Recargado en el respaldo del sofá, el hombre veía, a través del amplio ventanal de su departamento, cómo el Sol se ocultaba tras el perfil de los edificios. Había adquirido esa propiedad porque desde el séptimo piso, donde se ubicaba, podía disfrutar los atardeceres, teniendo a la vista las montañas cubiertas de pinos, pero ahora las nuevas construcciones cambiaron el panorama.
Evocaba los años vividos en ese espacio con su esposa, así como el tiempo previo, colmado de planes para cuando vivieran juntos: las relaciones con sus familiares, el tiempo de espera antes del primer hijo, el número de descendientes (“¡Quiero que estés muy sano para que me des los tres hijos fuertes que queremos tener: dos niños y una niña!”, le decía ella con frecuencia). Sin embargo, después del matrimonio, pasaban los meses, después del plazo acordado, y el primer vástago no llegaba.
-Con seguridad tu mujer tiene algún problema, hijo, por eso no se embaraza –le comentaba su mamá al joven. Después de varios estudios de laboratorio, la conclusión sorprendió a todos: el muchacho era estéril.
-Te lo dije m’ija, ese hombre no sirve ni para darte un hijo… El propósito del matrimonio es la procreación, como manda el Altísimo, y si no hay hijos, no hay matrimonio –afirmaba la madre de la joven.
Negación, reclamos, incomprensión, agresión.
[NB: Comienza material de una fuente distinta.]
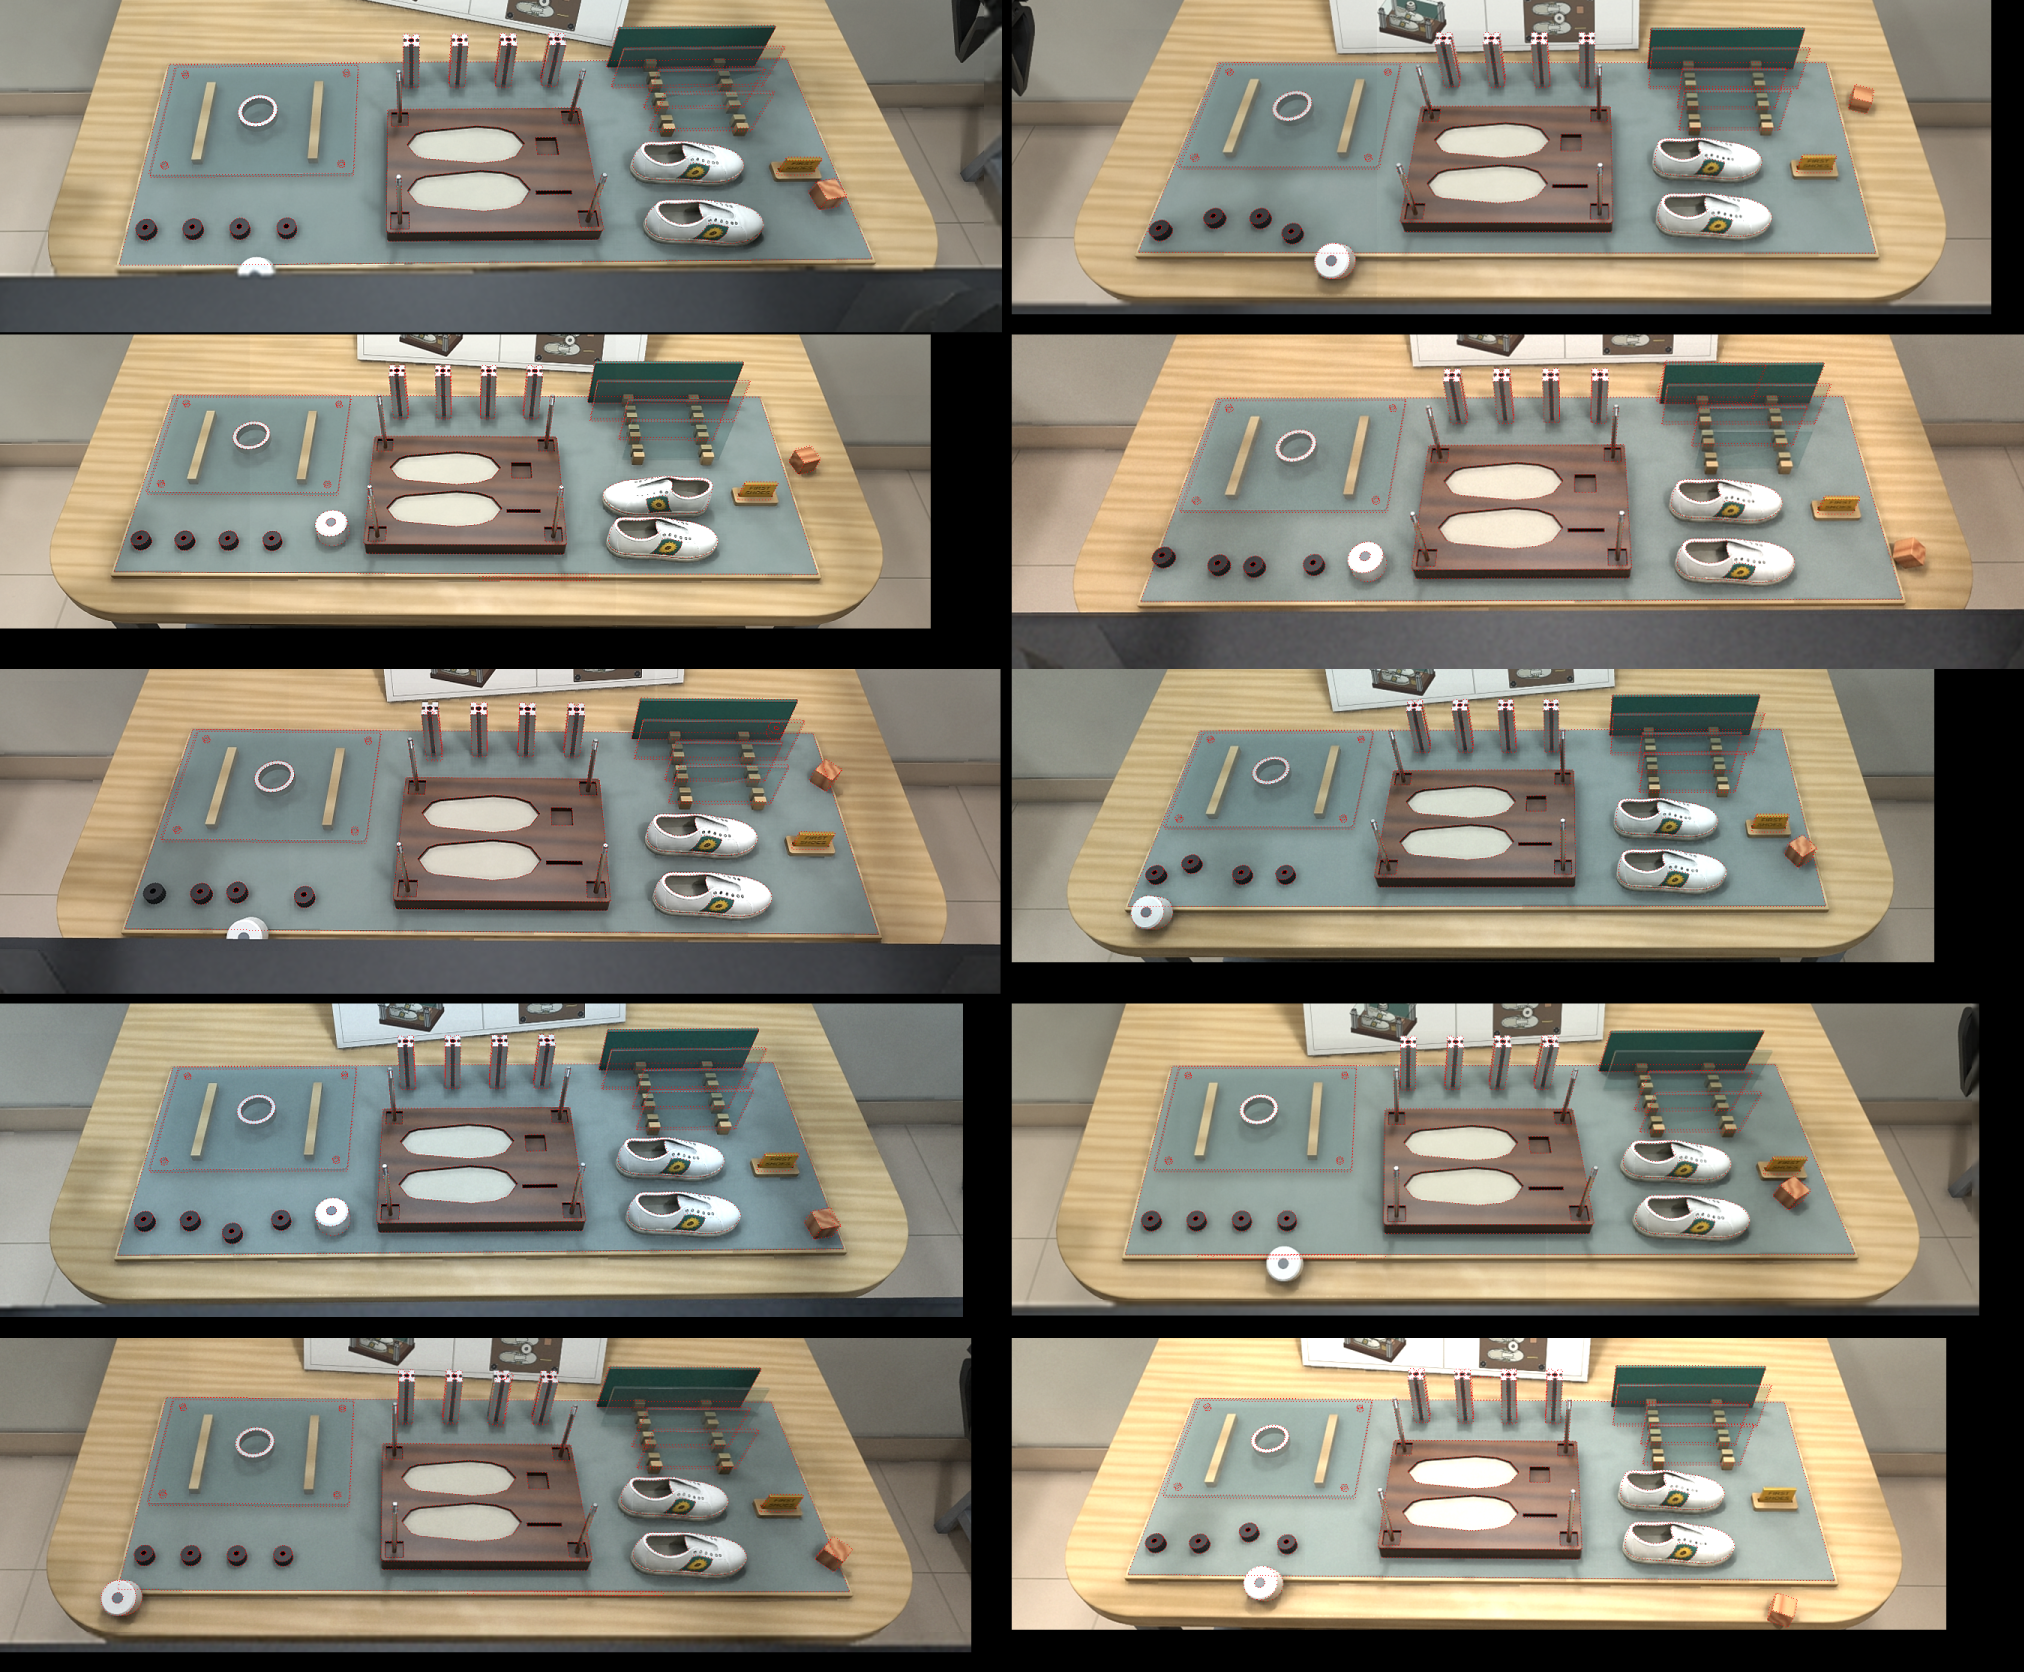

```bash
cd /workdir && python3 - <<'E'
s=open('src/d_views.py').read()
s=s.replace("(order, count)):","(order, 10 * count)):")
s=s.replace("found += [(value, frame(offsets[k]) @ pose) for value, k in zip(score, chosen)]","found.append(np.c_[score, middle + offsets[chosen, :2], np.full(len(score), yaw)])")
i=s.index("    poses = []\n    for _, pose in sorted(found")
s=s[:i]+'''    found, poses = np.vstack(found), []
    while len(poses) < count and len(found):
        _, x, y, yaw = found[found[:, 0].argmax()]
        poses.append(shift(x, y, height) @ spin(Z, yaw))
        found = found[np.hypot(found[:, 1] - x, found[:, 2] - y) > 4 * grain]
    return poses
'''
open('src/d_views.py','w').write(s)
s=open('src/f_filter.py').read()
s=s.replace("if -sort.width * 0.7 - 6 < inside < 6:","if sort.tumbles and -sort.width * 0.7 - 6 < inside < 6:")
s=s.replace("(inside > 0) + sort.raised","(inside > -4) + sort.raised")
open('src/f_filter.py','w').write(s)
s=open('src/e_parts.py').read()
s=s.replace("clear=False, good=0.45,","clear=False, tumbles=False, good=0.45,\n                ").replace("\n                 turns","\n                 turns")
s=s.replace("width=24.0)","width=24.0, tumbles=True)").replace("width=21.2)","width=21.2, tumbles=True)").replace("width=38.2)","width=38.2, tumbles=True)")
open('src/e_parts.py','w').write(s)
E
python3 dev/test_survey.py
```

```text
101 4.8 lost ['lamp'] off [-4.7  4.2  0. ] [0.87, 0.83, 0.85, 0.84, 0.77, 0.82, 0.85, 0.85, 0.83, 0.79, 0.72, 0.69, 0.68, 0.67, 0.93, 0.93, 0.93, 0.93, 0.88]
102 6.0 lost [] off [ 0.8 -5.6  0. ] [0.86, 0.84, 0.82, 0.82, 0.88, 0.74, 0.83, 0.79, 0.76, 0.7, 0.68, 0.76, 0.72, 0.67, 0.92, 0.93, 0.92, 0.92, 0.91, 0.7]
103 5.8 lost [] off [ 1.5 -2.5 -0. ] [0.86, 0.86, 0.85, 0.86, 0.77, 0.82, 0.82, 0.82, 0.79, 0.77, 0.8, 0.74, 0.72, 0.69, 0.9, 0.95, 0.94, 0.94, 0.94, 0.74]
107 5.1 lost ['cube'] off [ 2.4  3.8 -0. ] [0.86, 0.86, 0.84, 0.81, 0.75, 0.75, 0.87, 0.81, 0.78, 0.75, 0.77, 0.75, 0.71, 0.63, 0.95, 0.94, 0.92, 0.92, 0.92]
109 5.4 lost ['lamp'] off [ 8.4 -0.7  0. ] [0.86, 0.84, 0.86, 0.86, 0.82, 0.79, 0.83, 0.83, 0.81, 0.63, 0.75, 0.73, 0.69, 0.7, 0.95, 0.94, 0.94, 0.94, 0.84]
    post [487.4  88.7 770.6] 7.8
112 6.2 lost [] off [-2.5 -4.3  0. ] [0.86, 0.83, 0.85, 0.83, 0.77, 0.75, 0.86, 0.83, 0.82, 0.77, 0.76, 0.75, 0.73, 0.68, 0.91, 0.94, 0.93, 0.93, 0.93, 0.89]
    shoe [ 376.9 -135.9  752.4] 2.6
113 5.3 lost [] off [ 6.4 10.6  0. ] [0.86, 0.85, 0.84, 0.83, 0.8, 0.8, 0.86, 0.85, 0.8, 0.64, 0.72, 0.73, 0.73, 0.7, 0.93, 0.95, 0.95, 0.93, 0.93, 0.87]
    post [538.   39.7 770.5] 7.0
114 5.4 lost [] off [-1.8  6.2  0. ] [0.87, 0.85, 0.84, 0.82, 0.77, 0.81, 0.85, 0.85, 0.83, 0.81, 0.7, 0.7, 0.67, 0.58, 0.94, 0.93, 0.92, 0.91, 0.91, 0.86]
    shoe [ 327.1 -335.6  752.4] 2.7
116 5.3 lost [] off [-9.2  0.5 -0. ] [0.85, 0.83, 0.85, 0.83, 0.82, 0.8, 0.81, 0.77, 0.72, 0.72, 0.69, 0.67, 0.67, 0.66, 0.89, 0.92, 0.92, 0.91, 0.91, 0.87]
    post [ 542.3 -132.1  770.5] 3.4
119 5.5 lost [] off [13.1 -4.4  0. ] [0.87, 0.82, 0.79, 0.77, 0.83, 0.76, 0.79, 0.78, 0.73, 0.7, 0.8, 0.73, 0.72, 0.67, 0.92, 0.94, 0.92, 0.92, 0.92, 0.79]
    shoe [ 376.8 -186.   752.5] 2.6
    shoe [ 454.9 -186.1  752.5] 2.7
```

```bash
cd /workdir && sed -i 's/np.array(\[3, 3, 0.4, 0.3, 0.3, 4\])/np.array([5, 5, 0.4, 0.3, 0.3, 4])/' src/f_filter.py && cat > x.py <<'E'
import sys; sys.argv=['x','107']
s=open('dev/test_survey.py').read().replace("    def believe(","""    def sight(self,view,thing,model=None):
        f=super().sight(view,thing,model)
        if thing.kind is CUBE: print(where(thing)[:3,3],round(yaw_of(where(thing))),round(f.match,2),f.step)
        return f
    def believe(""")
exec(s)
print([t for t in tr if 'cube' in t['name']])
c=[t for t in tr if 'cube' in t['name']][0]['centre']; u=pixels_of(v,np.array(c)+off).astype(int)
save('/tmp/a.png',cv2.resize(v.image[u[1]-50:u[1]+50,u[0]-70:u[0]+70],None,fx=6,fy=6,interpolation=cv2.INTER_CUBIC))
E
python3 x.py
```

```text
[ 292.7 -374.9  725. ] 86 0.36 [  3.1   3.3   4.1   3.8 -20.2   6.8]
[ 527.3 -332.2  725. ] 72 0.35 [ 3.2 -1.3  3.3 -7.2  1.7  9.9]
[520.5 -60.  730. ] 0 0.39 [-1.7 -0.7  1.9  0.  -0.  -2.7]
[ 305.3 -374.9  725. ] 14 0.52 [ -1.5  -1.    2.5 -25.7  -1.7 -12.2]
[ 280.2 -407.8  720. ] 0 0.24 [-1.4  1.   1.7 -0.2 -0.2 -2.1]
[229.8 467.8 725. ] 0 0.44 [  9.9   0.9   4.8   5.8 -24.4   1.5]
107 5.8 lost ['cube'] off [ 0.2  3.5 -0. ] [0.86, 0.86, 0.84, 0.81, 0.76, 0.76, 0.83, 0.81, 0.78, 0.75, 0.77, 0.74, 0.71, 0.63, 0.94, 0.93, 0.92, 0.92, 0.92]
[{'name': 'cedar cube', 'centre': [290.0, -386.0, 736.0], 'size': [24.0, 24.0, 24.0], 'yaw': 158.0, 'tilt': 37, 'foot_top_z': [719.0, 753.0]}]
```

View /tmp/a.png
Conforme transcurría el tiempo, la tensión entre la pareja iba en aumento, fomentada por los padres de ambos jóvenes.
“Creo que es mejor que nos separemos”, habían ultimado, cuando la situación se hizo insoportable.
El hombre se incorporó para cerrar la cortina del ventanal, se dirigió a la recámara y se recostó en la cama. Viendo los arabescos que la luz de la lámpara formaba sobre el tirol del techo, trataba de no pensar que su futuro, tantas veces planeado, se había derrumbado como un castillo de naipes.